You know that this will be exactly a month from when they found Emmy.

“People are encouraged to wear white, bring candles.”

“Why white?”

“White is the color of mourning in many cultures, but it's also the color of innocence, to remind us of the innocent lives taken from us.” Susie gives a watery smile. “Of course, you can wear anything you want to. Your support will be enough.”

“On behalf of myself and all of us here at
Wake Up with Cynthia!
, I just want to say that it's been a privilege to have you here today. We want to let you know our hearts and thoughts are with you and with all the victims' families during this terrible time of loss.” It's impossible to tell if Cynthia is sincere. The fat girl has seen her show before and knows she's a great crier.

“Thank you.”

“Your final words for the viewers, especially for our women viewers watching?”

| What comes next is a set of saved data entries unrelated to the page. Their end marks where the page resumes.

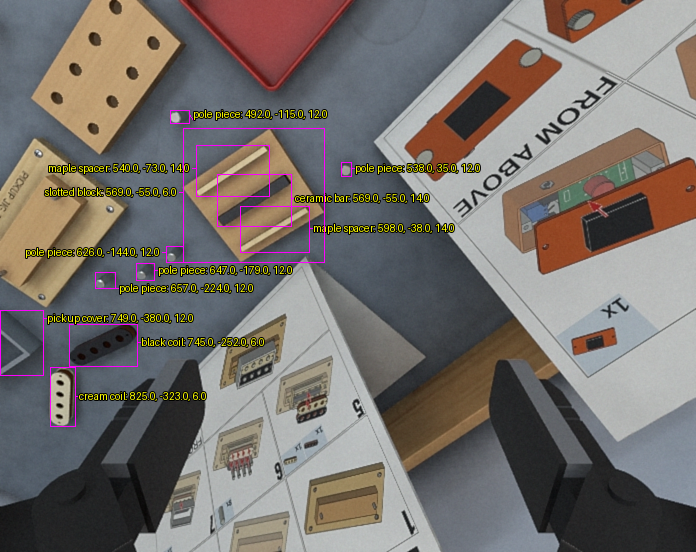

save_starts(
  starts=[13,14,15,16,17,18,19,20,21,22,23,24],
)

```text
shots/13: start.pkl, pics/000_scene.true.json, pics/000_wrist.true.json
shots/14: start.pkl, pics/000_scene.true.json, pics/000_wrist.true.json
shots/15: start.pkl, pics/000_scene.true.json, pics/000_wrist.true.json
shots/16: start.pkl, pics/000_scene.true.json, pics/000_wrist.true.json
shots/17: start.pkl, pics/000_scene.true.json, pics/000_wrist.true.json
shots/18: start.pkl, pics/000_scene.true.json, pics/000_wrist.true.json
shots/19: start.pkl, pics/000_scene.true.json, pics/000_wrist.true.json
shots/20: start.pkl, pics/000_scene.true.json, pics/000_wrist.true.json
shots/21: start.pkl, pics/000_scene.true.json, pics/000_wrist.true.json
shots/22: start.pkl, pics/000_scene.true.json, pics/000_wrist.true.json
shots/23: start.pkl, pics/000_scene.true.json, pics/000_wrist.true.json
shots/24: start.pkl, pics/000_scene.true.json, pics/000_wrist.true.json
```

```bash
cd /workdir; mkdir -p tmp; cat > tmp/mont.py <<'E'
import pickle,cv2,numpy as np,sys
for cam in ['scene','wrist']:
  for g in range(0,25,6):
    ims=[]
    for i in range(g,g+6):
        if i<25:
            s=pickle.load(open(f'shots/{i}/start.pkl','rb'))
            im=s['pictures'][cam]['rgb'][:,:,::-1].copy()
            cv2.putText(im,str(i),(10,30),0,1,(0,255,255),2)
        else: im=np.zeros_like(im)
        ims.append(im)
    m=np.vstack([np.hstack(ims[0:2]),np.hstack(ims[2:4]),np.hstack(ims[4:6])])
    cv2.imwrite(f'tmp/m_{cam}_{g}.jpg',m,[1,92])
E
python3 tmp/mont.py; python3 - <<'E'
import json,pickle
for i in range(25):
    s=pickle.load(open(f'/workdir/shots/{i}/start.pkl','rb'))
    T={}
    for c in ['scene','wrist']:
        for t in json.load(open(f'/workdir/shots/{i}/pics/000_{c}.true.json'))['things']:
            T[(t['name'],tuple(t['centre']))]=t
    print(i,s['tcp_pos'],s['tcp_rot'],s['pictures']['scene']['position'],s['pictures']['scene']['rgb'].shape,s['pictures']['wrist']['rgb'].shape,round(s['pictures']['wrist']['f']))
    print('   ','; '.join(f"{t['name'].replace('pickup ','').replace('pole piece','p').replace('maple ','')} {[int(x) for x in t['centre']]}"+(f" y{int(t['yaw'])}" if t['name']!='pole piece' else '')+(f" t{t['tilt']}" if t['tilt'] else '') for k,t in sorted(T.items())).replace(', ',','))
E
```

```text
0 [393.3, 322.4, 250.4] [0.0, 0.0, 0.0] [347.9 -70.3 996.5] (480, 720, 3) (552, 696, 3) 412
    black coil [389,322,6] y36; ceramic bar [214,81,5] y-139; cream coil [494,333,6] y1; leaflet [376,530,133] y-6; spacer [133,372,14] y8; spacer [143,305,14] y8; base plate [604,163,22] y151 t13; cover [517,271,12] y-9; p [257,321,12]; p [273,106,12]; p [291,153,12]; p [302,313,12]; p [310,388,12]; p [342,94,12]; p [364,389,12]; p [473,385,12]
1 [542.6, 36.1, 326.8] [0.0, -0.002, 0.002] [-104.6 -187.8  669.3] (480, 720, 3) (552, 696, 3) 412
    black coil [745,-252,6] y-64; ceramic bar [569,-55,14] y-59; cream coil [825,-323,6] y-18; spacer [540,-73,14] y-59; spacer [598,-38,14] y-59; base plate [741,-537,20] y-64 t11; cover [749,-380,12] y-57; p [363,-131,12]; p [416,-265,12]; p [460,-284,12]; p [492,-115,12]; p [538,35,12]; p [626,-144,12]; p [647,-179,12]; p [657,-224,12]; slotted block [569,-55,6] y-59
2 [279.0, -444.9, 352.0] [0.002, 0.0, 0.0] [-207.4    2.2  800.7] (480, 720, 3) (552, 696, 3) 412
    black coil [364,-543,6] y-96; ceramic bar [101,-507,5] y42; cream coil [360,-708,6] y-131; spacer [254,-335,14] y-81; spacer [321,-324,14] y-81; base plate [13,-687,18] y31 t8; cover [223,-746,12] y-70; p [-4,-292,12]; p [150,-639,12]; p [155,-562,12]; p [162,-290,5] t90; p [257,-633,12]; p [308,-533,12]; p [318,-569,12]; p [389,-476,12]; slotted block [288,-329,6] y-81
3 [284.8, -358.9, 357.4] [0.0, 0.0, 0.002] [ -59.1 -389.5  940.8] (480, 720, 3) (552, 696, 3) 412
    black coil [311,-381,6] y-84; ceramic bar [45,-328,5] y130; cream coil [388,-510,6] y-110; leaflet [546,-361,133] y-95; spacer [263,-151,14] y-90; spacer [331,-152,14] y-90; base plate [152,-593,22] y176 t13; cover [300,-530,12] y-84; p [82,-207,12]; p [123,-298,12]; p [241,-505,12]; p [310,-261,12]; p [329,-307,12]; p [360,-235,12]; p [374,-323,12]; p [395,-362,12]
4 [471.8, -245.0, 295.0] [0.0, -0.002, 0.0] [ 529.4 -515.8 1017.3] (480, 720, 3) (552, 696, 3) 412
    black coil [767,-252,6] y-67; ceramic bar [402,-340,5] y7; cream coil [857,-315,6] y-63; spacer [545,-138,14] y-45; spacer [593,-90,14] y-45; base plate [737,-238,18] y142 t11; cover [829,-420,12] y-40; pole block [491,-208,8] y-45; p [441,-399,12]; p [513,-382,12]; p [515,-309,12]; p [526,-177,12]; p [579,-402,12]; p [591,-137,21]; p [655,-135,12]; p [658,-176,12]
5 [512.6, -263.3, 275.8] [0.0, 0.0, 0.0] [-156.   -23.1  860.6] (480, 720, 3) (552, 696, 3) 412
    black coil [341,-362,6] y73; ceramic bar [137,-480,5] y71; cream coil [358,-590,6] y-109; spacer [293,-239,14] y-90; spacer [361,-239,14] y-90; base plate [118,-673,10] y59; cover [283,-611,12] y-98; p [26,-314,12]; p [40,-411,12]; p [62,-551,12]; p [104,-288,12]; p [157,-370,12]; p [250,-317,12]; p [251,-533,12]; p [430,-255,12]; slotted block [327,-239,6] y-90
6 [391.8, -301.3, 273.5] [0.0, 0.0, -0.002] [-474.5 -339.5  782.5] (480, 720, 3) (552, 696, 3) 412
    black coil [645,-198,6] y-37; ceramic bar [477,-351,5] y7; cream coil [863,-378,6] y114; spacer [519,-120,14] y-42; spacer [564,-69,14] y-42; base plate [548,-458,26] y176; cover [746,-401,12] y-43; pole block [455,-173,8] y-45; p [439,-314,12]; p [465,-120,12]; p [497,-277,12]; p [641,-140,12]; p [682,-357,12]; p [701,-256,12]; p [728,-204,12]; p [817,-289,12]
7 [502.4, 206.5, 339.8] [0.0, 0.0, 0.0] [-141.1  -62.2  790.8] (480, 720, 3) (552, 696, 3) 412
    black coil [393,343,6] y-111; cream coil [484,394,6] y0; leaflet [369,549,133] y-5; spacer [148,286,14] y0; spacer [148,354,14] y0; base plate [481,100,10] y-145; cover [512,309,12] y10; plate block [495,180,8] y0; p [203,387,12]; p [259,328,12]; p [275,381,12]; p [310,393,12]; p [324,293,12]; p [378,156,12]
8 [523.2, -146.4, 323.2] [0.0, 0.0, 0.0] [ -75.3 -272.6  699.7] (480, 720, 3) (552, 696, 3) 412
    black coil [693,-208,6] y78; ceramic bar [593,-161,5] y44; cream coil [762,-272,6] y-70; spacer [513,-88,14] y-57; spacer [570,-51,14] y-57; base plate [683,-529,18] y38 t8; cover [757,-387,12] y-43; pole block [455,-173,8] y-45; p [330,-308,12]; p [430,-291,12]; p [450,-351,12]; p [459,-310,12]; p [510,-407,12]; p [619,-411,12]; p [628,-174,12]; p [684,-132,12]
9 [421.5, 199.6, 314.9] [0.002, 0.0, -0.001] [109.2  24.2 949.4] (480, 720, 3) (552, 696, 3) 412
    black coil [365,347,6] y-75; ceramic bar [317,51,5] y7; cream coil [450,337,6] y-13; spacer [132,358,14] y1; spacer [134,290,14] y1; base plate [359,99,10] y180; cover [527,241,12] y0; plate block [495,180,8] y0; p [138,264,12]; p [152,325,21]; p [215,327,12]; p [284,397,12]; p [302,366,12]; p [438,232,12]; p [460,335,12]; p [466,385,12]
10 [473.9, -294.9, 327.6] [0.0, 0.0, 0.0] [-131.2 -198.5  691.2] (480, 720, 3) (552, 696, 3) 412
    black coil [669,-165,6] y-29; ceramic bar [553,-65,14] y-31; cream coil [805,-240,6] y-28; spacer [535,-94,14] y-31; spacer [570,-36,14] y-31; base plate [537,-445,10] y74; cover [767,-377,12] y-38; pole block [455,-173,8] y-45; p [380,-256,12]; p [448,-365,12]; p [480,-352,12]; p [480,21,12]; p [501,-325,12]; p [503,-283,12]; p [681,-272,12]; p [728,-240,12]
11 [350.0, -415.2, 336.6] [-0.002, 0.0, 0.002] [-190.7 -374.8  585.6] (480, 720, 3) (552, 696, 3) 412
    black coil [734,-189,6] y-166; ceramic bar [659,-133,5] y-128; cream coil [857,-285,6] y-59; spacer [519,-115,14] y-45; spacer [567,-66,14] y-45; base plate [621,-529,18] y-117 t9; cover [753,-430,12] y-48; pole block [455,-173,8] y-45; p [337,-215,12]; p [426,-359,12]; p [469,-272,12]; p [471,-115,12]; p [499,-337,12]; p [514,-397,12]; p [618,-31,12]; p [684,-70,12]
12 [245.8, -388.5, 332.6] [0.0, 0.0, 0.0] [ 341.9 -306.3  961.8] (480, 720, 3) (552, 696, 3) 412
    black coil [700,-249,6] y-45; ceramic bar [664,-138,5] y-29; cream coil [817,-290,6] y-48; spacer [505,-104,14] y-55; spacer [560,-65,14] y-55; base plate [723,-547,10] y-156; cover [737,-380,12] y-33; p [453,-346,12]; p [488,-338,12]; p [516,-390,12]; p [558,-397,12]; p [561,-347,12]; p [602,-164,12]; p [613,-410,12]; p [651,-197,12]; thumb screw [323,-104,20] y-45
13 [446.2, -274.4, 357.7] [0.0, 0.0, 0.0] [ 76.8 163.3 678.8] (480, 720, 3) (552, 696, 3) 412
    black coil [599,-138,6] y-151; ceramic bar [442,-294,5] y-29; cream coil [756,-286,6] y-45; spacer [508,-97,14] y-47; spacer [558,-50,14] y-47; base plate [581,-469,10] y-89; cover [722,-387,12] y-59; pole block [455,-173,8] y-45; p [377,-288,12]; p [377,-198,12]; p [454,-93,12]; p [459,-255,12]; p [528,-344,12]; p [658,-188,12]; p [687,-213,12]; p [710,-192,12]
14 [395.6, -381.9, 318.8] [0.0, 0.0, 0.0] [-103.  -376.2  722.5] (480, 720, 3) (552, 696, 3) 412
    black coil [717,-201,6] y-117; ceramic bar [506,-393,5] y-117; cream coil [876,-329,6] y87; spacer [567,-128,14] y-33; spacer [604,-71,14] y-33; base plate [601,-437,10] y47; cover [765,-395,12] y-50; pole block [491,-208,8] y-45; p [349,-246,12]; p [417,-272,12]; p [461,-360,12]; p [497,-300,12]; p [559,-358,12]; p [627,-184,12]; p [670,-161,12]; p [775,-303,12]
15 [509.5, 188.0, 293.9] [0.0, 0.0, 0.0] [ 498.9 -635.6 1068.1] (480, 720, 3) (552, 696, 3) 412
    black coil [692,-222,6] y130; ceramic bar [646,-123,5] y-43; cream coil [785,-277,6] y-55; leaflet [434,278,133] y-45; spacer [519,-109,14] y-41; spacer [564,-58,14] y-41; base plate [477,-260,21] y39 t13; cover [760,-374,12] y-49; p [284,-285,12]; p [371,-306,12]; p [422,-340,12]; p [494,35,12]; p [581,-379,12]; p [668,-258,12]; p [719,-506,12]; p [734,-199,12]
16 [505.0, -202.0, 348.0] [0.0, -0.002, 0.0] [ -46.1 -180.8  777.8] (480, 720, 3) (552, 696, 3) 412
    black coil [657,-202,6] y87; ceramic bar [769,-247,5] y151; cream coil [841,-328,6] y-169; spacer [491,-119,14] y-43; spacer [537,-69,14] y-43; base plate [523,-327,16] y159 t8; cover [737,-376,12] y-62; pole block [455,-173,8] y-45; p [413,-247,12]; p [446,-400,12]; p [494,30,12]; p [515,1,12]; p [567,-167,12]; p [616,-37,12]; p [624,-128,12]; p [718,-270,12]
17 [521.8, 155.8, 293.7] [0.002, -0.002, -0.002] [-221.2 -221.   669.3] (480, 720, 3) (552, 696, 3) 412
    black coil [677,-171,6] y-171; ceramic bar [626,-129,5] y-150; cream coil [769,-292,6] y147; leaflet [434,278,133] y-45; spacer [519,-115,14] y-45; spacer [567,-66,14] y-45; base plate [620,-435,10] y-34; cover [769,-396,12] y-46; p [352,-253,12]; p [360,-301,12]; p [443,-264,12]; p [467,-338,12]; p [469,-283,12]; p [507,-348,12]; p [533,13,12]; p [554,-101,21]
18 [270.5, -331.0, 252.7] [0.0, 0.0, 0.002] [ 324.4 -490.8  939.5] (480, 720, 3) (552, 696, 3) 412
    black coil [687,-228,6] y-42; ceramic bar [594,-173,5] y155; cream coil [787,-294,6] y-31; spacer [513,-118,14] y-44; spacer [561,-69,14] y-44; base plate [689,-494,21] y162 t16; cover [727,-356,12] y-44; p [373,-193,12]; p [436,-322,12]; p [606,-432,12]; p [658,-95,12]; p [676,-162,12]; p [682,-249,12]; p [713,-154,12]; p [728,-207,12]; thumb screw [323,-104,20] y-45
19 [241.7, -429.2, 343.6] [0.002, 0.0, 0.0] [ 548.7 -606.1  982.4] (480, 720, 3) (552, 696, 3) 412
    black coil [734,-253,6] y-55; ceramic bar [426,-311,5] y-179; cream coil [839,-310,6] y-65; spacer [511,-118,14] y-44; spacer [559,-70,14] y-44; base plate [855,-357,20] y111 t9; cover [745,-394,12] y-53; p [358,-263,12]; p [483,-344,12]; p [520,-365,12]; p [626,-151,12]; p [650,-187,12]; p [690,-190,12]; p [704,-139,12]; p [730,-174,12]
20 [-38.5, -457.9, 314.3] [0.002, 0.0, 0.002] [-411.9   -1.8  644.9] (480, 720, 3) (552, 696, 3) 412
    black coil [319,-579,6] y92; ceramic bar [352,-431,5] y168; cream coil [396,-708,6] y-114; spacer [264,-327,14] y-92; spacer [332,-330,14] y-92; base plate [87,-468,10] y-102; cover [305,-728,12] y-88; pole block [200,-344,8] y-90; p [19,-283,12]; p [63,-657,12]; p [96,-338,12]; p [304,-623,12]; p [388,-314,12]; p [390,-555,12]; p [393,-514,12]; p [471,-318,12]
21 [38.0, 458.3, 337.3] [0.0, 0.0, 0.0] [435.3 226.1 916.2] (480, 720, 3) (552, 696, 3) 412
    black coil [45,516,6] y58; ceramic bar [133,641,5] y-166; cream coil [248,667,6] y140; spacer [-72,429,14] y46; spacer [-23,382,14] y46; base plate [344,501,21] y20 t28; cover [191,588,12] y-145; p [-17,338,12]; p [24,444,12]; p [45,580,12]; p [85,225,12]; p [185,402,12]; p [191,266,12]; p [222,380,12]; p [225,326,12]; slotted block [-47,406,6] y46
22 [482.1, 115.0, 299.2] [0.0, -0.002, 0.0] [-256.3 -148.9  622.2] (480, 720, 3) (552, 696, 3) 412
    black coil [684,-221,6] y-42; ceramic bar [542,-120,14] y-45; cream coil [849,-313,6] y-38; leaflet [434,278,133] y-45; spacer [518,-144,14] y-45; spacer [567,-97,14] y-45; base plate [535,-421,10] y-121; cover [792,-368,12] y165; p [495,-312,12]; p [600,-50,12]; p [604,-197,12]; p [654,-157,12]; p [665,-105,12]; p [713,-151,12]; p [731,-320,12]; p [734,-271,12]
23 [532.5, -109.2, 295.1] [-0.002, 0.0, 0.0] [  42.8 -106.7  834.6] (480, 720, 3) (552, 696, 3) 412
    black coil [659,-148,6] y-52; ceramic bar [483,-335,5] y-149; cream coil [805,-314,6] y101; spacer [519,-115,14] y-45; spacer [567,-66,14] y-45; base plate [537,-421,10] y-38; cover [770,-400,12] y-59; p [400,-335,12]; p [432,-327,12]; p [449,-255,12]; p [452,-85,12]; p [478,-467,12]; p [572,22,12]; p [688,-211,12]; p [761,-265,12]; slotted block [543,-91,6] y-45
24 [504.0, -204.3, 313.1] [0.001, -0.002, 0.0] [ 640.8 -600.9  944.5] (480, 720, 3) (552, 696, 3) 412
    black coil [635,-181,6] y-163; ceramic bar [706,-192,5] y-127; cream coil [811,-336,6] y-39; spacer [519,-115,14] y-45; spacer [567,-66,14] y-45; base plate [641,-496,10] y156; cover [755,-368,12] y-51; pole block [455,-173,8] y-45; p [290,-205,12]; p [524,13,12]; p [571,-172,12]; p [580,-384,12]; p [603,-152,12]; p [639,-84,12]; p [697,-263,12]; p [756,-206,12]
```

Susie Ranford turns to the camera, her eyes bright and brimming. “To the single women out there, or the women who live alone: Don't be proud; it's not worth it. This sick psychopath has now taken six innocent lives and destroyed countless others. I thought it couldn't happen to me, or to anyone I loved. Now my sister is dead, brutally murdered.” Tears run down her cheeks but she continues to address the camera. “I'm begging you, if you know there's a chance that you'll be coming back to an empty apartment, contact us through our app or our website or call our number. Even if it's during the day—remember that my sister was last seen at a public library in broad daylight. Wait in a well-lit public area, or somewhere with lots of people around, and one of our volunteers will come and find you. You'll be told their name and a numeric code ahead of time to verify that they are who they say they are. Try to be patient, it might take a little time, but it's better to be safe than sorry. Don't be a victim. Stay safe.”

She looks like she's about to break down completely. Real grief can be messy. Cynthia hastily turns to the camera and starts to repeat the information about contacting the organization.

The fat girl pushes the plus sign, which steepens the incline, her red face redder, her armpits sweatier; with jiggling flesh she reaches for her chance to be a victim, pushes on toward lean, trim, slim annihilation.